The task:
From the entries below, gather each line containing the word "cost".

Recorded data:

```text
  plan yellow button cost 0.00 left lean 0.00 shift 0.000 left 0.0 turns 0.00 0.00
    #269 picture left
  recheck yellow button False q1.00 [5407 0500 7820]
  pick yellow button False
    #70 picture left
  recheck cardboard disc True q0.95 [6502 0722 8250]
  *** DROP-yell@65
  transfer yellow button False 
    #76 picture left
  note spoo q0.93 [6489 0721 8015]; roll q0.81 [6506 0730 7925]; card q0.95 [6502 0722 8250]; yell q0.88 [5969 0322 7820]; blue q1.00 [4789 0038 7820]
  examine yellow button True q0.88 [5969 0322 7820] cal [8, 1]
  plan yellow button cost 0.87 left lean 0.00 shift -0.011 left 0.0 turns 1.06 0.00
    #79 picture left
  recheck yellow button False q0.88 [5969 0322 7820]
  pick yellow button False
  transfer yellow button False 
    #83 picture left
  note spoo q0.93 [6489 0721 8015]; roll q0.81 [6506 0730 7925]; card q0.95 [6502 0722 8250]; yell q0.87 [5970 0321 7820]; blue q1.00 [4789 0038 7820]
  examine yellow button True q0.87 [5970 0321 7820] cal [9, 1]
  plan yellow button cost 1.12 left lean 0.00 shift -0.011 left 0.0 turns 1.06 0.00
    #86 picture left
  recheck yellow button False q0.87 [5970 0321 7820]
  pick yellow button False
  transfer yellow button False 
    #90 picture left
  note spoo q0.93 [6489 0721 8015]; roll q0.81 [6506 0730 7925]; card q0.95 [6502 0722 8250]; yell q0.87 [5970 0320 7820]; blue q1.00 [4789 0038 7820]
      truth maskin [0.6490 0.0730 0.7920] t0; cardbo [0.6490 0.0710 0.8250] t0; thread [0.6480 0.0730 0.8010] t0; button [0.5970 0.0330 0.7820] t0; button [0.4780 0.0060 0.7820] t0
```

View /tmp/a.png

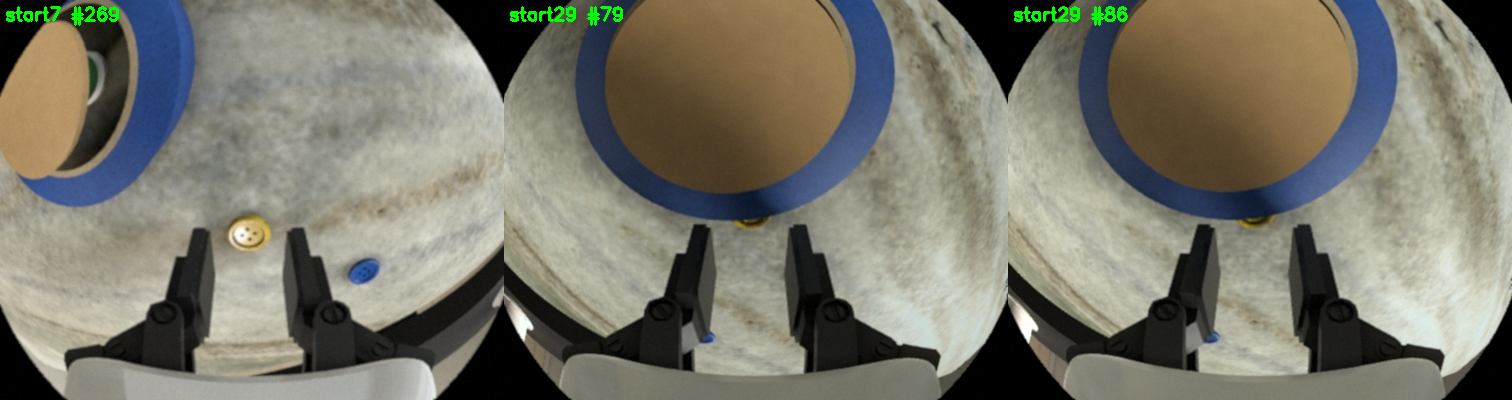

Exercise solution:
  plan yellow button cost 0.00 left lean 0.00 shift 0.000 left 0.0 turns 0.00 0.00
  plan yellow button cost 0.87 left lean 0.00 shift -0.011 left 0.0 turns 1.06 0.00
  plan yellow button cost 1.12 left lean 0.00 shift -0.011 left 0.0 turns 1.06 0.00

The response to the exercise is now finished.